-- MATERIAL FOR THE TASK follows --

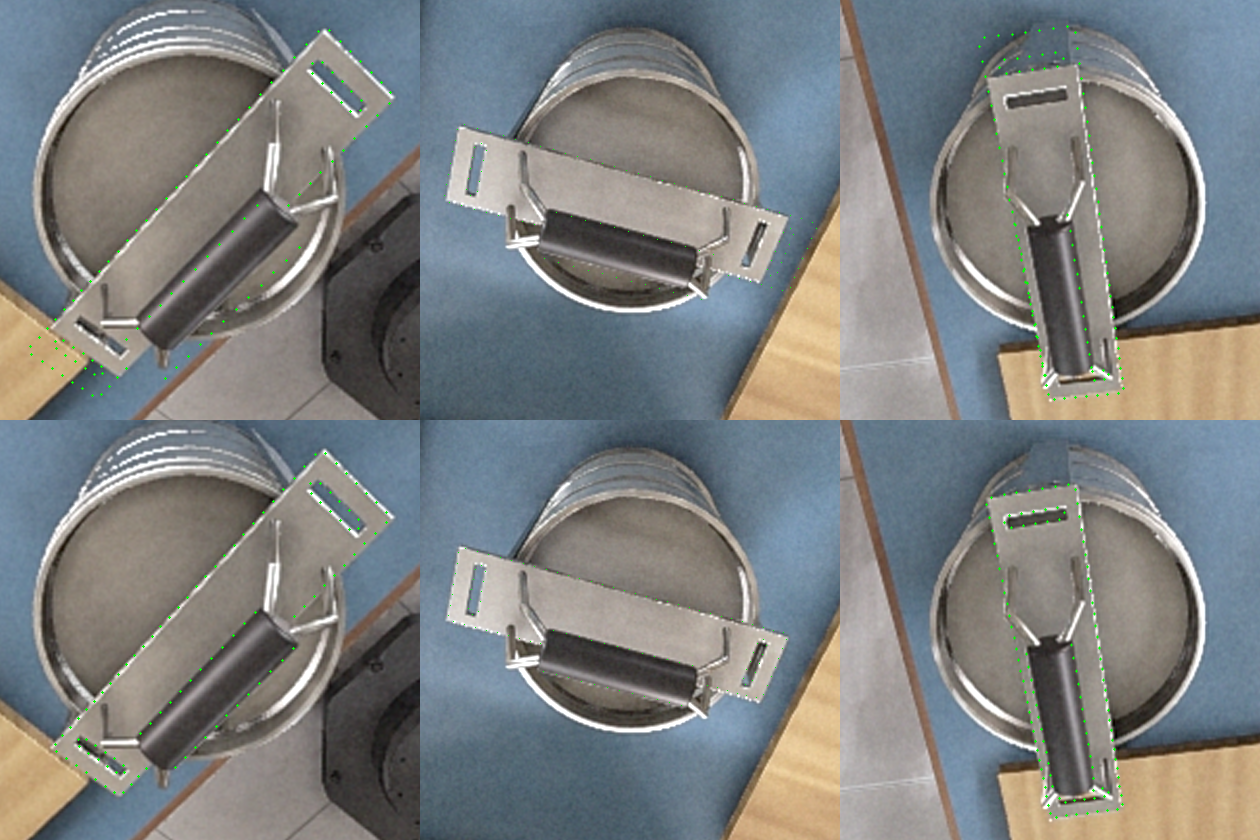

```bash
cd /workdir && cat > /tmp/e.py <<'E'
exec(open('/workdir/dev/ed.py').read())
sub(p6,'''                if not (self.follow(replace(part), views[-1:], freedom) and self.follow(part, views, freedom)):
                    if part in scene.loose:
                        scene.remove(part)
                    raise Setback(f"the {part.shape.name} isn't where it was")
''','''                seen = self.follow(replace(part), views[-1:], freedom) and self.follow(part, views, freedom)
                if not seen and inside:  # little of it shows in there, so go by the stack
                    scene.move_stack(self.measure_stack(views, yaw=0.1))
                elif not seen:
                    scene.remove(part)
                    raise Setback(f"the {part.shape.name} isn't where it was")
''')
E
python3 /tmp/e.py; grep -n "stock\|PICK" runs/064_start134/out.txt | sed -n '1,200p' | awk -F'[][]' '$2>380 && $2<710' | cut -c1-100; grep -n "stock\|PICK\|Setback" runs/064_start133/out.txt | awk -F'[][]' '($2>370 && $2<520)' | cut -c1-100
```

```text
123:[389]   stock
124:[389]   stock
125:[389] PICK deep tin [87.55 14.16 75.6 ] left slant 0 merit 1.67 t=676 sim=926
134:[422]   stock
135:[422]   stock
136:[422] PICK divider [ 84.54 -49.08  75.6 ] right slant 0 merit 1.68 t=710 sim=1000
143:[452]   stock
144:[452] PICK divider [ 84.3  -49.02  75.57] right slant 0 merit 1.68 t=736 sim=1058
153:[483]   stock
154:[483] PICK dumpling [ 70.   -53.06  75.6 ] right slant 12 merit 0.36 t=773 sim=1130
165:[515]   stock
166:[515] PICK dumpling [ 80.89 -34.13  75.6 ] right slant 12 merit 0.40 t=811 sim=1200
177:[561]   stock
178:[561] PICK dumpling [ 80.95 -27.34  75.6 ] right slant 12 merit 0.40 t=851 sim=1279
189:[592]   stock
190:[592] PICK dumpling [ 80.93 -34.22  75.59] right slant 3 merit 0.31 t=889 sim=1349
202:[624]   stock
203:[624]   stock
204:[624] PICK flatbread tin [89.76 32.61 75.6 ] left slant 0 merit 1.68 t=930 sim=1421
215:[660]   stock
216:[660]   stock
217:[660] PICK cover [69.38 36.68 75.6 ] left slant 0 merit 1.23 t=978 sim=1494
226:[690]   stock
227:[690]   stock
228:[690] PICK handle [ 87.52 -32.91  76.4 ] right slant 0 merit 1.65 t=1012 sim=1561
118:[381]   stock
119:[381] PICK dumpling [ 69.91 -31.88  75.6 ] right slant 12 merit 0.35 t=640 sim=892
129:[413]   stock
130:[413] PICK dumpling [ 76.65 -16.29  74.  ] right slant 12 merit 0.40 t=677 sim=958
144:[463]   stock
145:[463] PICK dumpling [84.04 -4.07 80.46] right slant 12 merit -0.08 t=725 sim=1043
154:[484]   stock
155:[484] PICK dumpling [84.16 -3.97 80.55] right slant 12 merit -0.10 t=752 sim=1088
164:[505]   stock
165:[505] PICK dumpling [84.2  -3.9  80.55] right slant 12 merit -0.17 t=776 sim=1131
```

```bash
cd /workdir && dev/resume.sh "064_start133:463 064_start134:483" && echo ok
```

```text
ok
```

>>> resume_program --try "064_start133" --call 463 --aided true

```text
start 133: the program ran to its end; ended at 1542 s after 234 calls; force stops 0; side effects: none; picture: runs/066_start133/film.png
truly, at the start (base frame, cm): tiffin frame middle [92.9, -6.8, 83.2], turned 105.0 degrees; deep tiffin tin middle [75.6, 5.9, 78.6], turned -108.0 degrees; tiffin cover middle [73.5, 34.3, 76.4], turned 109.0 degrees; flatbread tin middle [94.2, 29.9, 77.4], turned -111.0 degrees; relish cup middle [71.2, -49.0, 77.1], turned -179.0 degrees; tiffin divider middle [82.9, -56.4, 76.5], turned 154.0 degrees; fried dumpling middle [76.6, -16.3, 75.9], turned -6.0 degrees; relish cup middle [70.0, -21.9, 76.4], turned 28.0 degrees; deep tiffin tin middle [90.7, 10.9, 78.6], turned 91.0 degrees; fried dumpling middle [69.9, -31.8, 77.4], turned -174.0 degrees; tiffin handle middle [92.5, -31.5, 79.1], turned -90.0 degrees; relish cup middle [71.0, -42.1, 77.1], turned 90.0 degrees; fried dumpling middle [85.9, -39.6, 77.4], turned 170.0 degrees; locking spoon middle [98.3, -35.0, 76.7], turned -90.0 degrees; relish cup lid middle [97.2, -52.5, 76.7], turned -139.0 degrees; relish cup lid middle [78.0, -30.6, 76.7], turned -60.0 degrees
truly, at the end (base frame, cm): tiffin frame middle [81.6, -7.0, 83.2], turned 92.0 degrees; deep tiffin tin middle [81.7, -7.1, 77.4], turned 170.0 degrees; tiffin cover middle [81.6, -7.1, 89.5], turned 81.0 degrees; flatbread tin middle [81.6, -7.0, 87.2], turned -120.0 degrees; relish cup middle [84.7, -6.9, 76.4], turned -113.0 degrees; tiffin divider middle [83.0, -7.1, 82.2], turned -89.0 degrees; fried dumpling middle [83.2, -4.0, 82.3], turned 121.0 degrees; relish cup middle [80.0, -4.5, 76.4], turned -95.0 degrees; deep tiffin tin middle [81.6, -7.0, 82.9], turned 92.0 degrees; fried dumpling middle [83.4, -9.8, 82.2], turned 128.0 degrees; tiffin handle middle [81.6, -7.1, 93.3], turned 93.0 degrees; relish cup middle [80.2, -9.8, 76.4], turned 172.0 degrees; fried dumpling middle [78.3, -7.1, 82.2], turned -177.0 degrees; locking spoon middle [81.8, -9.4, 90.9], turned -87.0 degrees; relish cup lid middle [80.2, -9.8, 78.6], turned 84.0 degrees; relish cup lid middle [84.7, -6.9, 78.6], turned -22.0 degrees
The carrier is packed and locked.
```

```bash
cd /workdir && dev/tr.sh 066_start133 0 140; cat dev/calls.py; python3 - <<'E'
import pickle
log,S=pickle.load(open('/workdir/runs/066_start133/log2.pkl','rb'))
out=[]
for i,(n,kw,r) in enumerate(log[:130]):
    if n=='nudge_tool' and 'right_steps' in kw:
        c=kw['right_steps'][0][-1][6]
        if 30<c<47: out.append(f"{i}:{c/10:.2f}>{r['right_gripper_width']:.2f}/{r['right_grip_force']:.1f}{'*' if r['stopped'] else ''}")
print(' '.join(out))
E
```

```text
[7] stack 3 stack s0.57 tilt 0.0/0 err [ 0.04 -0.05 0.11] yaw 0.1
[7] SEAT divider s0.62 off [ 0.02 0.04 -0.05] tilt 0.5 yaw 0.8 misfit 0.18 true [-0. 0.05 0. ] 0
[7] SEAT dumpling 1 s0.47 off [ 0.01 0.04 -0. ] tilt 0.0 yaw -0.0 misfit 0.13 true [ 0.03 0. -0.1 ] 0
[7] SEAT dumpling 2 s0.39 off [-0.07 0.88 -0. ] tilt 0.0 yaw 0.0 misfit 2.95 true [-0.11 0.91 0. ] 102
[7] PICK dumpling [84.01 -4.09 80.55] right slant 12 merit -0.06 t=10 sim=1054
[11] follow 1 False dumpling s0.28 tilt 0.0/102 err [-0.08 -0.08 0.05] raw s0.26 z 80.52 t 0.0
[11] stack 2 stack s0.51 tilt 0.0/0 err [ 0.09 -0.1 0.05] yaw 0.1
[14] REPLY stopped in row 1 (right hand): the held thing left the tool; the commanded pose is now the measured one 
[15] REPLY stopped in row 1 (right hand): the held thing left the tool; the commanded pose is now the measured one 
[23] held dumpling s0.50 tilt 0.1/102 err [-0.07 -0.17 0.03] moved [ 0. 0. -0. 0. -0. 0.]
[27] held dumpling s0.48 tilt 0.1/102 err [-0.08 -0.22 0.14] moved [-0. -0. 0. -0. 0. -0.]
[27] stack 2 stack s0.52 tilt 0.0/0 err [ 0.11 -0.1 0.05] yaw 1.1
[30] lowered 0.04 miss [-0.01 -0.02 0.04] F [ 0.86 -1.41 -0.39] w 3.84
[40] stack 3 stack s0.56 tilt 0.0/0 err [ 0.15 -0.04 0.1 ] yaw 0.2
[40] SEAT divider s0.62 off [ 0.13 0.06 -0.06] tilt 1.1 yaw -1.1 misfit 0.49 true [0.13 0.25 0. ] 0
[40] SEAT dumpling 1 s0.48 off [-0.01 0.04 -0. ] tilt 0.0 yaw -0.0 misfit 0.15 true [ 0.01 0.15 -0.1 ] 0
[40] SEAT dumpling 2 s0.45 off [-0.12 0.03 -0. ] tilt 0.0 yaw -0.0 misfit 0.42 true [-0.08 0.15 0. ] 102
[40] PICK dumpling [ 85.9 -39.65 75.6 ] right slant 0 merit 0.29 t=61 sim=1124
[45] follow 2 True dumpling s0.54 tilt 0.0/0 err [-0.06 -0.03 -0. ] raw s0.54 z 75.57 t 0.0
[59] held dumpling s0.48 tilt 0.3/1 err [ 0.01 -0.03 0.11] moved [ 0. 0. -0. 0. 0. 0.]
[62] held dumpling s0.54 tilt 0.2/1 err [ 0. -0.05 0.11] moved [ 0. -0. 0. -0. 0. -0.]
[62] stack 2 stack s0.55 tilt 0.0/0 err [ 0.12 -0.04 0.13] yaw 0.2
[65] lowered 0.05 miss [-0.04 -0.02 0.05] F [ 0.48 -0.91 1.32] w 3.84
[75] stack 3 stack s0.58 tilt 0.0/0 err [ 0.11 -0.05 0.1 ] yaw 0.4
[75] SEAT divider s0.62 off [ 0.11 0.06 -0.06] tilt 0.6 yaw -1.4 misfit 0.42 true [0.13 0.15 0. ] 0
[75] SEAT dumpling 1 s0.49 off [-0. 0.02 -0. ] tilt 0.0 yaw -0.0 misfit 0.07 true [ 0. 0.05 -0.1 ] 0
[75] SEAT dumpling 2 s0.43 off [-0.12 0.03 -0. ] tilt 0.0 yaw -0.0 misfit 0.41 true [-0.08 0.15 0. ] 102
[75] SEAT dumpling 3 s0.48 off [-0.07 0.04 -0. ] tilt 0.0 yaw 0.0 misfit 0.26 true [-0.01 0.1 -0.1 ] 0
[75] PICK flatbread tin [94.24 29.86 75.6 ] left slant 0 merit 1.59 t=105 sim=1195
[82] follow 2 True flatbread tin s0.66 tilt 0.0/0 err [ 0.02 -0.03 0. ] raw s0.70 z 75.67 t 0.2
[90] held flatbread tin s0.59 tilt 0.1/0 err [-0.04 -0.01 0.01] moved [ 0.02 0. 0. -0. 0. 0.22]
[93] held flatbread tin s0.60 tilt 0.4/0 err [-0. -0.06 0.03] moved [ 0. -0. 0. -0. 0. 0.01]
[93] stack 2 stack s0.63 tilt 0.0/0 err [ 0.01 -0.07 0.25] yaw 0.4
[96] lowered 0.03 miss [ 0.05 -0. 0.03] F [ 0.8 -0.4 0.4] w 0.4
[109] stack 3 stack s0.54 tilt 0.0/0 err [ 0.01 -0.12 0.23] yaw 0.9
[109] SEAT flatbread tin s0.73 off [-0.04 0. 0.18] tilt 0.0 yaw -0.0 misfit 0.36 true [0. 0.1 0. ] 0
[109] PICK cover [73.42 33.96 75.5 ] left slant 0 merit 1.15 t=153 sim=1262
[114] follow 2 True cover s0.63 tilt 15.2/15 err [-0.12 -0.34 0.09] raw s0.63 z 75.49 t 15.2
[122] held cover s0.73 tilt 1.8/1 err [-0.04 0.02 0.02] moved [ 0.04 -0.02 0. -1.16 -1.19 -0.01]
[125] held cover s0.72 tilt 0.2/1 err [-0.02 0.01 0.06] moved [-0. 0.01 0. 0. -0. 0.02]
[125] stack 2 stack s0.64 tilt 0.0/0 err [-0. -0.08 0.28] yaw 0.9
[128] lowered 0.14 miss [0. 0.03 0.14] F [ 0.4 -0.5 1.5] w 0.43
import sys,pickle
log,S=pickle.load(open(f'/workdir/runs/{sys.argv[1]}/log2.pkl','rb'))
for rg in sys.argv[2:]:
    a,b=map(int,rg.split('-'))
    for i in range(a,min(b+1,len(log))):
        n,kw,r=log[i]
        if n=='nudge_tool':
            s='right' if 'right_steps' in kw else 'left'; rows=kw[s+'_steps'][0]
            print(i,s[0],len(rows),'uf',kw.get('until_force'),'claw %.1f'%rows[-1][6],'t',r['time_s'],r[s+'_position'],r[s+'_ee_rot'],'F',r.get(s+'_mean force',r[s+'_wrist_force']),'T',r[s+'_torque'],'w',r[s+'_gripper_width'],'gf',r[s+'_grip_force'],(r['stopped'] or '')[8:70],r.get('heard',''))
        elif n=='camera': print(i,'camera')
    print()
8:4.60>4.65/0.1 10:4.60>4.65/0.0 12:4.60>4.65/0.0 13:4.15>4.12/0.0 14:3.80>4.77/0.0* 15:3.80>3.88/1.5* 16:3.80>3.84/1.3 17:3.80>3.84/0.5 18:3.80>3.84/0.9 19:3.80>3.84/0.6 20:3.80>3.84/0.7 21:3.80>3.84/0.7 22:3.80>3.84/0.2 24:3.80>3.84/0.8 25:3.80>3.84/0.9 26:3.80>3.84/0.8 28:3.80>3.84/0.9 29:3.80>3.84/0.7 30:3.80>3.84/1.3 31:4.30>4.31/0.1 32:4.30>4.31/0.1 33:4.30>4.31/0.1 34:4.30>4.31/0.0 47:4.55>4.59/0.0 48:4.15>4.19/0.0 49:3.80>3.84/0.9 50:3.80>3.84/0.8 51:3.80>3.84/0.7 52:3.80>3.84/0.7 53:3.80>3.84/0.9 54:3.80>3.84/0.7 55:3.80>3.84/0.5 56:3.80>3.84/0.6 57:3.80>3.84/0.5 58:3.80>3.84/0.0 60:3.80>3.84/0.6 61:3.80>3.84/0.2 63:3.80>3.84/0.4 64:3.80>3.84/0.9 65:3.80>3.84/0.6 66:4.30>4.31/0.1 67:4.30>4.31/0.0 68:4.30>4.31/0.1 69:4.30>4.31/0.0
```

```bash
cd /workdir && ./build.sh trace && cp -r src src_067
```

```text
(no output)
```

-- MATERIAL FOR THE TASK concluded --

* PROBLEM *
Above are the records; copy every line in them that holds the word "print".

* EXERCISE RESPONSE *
print(' '.join(out))
            print(i,s[0],len(rows),'uf',kw.get('until_force'),'claw %.1f'%rows[-1][6],'t',r['time_s'],r[s+'_position'],r[s+'_ee_rot'],'F',r.get(s+'_mean force',r[s+'_wrist_force']),'T',r[s+'_torque'],'w',r[s+'_gripper_width'],'gf',r[s+'_grip_force'],(r['stopped'] or '')[8:70],r.get('heard',''))
        elif n=='camera': print(i,'camera')
    print()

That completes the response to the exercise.